/AlgoPA2

Primary LanguagePython

Steve Cobb
Algorithms Programming Assignment 2

Usage: 
$ ./RUN.py <file>

Output is to stdout.

Pseudocode:

Create list of edges (transactions) along with the time the transaction executes. O(m)

While creating edges, add entries to a hash table node_to_edge at the key [node_id] where 
the value is a list of edges. Thus, node_to_edge[node_id] points to a list of all incident 
edges upon node n with id node_id by the time all edges are created. O(m)

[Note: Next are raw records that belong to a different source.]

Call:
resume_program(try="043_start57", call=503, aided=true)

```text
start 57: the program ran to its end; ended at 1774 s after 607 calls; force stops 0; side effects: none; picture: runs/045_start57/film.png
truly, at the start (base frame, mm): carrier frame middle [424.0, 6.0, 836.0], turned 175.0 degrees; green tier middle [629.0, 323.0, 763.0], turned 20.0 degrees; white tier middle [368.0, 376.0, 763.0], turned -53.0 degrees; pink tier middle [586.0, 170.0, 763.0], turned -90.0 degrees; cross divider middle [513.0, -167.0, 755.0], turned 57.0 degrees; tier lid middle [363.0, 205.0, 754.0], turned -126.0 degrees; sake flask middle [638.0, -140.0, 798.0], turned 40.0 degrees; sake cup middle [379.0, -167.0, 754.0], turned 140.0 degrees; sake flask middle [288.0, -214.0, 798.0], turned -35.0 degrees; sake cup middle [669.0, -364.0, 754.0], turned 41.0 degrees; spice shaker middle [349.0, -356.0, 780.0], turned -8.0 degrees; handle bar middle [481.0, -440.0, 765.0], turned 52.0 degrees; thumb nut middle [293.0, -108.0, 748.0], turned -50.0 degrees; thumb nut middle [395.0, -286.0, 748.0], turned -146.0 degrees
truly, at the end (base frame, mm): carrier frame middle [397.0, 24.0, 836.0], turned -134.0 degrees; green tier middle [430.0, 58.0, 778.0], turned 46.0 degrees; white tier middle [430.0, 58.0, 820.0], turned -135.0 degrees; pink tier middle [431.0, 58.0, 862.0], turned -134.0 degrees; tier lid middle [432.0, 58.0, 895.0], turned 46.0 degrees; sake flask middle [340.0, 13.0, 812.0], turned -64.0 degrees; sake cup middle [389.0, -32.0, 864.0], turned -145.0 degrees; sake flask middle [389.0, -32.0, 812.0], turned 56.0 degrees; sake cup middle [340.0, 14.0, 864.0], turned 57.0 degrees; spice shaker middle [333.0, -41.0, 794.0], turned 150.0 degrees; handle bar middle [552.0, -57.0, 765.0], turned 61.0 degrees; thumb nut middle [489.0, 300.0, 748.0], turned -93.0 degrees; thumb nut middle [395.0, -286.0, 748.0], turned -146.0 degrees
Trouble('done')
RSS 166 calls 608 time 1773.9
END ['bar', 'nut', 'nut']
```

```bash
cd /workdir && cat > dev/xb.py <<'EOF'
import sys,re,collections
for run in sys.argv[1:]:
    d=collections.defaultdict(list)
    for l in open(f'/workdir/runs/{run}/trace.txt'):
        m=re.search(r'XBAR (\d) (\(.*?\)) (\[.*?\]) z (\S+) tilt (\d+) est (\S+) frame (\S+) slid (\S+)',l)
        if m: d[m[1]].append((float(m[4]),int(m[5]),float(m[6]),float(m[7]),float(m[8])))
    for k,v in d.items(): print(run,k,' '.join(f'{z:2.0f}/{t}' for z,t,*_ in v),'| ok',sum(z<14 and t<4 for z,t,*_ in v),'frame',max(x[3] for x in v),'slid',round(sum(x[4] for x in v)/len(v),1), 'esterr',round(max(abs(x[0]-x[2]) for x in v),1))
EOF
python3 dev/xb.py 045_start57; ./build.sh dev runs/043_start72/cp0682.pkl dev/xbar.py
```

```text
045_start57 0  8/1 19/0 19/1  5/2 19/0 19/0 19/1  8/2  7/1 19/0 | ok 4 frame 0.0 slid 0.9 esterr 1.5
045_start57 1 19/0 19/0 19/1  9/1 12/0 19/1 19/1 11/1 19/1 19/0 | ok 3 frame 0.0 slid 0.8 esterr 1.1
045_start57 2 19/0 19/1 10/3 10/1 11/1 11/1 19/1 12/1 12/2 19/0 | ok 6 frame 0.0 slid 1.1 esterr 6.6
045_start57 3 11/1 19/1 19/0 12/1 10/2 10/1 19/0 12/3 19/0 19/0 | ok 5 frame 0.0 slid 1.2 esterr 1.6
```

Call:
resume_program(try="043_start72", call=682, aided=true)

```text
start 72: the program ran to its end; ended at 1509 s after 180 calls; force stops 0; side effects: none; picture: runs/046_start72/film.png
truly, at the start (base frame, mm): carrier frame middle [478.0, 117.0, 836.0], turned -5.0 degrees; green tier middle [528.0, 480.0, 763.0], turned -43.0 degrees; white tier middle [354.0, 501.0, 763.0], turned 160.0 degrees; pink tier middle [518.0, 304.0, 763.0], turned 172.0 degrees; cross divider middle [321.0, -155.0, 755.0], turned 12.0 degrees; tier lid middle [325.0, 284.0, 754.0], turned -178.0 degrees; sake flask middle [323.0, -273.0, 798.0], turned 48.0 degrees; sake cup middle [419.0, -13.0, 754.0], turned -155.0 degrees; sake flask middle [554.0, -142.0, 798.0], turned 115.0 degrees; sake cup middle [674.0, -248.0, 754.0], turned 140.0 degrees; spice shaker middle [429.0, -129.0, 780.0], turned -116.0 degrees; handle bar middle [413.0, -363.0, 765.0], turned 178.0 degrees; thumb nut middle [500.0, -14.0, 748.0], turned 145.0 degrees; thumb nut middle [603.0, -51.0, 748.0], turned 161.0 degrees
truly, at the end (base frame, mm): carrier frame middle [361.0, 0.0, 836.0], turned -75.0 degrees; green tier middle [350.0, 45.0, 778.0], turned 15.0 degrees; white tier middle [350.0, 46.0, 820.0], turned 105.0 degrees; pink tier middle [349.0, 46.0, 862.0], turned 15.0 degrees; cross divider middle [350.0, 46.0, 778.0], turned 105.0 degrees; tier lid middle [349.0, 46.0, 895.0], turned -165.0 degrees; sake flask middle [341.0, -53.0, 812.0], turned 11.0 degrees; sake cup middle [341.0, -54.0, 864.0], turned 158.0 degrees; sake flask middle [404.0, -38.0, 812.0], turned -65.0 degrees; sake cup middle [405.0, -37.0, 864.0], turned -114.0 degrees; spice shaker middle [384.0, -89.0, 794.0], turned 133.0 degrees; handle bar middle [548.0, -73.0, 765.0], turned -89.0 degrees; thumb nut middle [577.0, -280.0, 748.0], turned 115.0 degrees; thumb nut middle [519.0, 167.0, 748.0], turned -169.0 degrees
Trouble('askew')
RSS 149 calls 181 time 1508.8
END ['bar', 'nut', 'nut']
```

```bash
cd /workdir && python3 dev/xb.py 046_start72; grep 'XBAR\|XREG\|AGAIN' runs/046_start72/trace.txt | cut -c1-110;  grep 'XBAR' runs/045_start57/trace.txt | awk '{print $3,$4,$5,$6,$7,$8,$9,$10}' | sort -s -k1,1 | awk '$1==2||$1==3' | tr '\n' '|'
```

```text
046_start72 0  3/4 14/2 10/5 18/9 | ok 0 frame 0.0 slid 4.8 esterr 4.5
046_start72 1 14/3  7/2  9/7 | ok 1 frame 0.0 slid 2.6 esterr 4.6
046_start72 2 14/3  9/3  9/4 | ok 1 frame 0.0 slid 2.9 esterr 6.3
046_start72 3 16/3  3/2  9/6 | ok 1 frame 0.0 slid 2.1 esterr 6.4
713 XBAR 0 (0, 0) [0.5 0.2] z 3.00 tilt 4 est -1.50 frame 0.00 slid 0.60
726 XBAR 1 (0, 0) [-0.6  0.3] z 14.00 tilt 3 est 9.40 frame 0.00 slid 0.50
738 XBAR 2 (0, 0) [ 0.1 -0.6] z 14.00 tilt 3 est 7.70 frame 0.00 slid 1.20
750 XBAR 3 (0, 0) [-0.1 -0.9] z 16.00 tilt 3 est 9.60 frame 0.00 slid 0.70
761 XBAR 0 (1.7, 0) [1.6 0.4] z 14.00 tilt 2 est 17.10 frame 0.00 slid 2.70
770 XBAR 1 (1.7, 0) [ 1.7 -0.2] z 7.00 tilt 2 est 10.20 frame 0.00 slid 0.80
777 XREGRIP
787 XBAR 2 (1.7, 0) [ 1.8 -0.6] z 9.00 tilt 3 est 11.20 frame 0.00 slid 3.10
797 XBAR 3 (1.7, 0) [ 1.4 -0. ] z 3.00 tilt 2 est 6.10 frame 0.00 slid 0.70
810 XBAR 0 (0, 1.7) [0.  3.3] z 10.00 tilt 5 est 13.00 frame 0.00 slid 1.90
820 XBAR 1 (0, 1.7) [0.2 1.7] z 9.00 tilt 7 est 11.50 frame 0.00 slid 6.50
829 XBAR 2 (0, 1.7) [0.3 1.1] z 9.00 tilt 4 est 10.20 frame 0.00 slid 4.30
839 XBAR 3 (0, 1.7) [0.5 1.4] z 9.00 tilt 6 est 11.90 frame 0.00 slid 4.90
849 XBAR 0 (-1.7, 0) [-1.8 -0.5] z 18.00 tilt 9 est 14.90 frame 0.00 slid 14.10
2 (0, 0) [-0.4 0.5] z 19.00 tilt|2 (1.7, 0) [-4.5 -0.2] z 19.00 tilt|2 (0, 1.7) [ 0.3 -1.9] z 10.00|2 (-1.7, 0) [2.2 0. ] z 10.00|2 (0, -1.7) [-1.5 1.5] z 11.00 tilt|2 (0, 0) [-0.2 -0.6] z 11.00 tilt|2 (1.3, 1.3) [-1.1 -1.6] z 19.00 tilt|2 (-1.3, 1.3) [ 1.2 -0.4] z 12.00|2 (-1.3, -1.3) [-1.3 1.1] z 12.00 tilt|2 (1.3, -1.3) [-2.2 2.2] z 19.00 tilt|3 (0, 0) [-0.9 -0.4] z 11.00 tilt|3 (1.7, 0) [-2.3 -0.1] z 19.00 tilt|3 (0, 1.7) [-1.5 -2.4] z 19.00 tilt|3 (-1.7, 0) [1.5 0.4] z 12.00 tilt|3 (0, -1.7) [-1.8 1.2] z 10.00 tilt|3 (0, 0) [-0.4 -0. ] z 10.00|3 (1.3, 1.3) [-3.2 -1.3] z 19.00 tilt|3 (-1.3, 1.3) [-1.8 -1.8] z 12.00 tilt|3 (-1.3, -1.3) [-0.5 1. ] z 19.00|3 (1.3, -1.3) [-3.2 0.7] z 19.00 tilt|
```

Initialize a global variable path (list of nodes) whose only element is designated start_node.
Begin modified DFS to update this path:

DFS(start_node, target_node, start_time, target_time)
    if start_time > target_time:
        # unsuccessful; backtrack
        remove last node from path
        return path
    if start_node == target_node:
        # path completed successfully
        return path
    for each edge e incident on start_node:
        mark edge so we won't traverse it again
        if e's other node n' is not in our path and start_time < e's time:
            # recursive call
            add n' to our path
            DFS(start_node = n', target_node=target_node, start_time = e's time, target_time=target_time)
    
    if last node on path is not target_node:
        #unsuccessful after; backtrack
        remove last node on path

At this point, path will either be the full path from start_node to target_node or it
will be empty.

Time Complexity:

Creating the list and node_to_edge hash table takes O(m) time because we iterate over the edges,
and each edge has a fixed number of nodes (2). The addition of the edge to the node's list in the
hash table is constant time (assuming amortized doubling of lists).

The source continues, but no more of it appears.